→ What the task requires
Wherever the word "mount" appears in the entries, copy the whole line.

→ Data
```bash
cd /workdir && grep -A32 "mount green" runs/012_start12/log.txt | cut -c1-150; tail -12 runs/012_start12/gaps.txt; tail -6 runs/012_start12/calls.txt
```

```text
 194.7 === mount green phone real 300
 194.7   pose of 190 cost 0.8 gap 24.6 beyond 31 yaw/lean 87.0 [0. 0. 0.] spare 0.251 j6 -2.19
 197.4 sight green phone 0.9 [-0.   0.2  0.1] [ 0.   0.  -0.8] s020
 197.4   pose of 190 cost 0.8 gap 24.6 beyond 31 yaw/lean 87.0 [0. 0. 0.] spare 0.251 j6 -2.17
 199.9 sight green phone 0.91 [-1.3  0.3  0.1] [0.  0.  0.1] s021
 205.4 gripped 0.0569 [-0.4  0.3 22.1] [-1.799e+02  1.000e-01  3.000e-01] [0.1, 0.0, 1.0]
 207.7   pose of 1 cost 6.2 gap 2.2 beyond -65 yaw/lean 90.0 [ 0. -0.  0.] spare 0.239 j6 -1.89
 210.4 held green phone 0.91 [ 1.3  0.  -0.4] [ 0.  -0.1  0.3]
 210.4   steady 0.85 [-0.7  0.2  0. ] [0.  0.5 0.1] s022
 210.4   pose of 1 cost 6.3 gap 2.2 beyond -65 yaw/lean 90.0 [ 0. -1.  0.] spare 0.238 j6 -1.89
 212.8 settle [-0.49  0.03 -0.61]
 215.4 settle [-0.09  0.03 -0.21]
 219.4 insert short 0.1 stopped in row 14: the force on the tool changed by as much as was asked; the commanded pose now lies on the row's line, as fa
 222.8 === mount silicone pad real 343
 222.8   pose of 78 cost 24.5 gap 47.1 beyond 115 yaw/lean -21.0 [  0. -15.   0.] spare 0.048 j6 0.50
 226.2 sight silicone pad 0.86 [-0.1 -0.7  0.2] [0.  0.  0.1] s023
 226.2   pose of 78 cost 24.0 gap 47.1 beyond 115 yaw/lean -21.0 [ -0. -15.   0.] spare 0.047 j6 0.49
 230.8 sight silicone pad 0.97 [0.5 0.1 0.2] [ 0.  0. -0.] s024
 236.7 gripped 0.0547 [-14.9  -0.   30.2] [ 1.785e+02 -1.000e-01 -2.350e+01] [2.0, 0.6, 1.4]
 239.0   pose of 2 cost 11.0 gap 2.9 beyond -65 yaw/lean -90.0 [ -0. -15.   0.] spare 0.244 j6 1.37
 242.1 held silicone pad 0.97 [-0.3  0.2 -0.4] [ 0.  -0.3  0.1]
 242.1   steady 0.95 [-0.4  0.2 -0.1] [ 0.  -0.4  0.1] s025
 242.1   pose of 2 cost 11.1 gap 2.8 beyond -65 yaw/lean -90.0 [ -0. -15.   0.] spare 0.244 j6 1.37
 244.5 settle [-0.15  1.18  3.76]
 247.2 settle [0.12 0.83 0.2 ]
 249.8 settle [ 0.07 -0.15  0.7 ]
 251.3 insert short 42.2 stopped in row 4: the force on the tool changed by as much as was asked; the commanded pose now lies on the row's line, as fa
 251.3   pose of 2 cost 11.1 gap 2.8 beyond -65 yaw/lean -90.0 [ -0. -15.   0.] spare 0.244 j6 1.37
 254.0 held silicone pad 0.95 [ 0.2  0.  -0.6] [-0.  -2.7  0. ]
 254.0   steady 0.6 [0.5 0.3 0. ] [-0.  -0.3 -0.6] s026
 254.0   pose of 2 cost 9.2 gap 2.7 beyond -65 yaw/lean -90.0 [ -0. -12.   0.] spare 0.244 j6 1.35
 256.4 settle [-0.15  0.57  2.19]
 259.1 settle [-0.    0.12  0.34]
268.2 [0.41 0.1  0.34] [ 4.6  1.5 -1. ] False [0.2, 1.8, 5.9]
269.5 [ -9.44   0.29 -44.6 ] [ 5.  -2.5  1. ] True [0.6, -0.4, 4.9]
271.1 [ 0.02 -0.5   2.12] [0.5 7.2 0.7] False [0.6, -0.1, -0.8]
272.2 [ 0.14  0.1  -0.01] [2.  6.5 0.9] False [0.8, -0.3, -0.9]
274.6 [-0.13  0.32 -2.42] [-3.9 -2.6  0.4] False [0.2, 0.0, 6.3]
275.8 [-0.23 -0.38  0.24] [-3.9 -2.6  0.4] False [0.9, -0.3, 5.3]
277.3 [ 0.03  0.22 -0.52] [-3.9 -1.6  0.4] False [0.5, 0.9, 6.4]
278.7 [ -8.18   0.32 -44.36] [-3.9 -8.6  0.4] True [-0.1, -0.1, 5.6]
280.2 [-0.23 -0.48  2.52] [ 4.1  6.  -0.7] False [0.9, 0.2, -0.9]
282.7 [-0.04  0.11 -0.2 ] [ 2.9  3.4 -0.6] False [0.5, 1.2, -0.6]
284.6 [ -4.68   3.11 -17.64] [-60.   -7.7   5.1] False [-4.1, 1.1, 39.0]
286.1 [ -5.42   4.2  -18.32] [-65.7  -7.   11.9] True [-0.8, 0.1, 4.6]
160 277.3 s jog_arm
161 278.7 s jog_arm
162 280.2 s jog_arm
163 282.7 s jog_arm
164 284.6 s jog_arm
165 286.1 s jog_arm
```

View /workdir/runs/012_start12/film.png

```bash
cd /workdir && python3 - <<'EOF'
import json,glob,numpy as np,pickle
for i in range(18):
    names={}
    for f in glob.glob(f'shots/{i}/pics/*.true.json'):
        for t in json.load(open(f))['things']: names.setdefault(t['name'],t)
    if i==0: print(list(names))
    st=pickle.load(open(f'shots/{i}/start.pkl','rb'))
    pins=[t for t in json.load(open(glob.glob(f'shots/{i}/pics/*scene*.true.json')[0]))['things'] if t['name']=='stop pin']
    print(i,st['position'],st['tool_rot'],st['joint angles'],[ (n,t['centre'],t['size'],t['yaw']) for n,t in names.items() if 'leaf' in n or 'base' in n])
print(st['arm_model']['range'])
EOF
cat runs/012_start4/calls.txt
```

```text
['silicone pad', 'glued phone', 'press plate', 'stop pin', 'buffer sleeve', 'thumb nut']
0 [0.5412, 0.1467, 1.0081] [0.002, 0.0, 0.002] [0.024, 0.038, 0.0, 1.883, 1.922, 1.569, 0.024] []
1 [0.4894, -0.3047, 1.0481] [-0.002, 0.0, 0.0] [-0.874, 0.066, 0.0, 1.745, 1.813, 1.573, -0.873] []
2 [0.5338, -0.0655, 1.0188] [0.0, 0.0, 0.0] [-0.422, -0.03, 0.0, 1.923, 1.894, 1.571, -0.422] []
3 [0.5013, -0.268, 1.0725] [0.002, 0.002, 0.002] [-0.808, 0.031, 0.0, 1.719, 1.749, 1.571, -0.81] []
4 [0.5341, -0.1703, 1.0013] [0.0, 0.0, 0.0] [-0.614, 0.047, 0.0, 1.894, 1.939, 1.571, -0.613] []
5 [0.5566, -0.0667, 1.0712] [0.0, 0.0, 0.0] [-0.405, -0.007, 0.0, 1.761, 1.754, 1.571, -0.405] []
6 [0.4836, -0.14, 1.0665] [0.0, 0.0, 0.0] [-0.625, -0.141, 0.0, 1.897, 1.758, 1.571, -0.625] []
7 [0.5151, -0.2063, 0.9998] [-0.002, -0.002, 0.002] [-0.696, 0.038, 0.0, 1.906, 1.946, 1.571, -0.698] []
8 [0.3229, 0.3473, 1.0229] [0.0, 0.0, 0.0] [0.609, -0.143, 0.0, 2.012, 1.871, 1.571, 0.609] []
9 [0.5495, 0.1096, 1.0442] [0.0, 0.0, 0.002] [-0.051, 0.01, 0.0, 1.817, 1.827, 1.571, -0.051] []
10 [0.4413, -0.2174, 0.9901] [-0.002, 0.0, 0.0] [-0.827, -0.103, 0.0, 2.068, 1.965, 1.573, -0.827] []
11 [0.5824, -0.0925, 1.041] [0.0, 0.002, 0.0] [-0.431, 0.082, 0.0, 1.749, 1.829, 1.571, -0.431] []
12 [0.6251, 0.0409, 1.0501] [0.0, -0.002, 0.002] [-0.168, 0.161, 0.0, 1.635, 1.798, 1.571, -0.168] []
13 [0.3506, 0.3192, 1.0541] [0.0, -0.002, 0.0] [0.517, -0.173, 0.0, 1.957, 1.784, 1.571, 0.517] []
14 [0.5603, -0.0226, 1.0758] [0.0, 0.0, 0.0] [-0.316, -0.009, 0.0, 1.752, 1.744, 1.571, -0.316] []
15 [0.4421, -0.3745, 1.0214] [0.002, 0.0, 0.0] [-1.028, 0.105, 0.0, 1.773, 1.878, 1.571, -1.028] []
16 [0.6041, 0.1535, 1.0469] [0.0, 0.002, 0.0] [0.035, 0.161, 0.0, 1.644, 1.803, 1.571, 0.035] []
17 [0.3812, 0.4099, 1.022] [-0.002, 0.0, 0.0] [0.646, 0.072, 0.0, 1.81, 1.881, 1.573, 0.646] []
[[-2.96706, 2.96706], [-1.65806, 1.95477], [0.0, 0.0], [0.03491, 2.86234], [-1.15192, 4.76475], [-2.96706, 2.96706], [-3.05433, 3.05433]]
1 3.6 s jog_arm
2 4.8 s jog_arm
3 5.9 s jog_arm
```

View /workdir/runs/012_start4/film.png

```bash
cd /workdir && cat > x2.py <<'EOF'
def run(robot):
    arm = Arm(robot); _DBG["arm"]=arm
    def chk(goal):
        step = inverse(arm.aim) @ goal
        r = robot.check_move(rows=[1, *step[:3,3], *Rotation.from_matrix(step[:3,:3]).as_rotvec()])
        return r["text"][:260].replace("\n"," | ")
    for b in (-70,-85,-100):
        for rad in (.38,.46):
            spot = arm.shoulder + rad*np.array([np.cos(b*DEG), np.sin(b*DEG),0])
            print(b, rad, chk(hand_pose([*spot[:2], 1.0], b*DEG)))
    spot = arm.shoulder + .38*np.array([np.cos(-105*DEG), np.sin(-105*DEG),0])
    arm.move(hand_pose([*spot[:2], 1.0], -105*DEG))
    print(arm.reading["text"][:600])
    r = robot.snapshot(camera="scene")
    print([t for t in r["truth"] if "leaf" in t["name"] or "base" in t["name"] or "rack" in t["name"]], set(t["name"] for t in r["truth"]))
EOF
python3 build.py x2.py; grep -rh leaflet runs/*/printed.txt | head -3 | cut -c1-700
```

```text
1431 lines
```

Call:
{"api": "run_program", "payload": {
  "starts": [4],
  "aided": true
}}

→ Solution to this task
cd /workdir && grep -A32 "mount green" runs/012_start12/log.txt | cut -c1-150; tail -12 runs/012_start12/gaps.txt; tail -6 runs/012_start12/calls.txt
 194.7 === mount green phone real 300
 222.8 === mount silicone pad real 343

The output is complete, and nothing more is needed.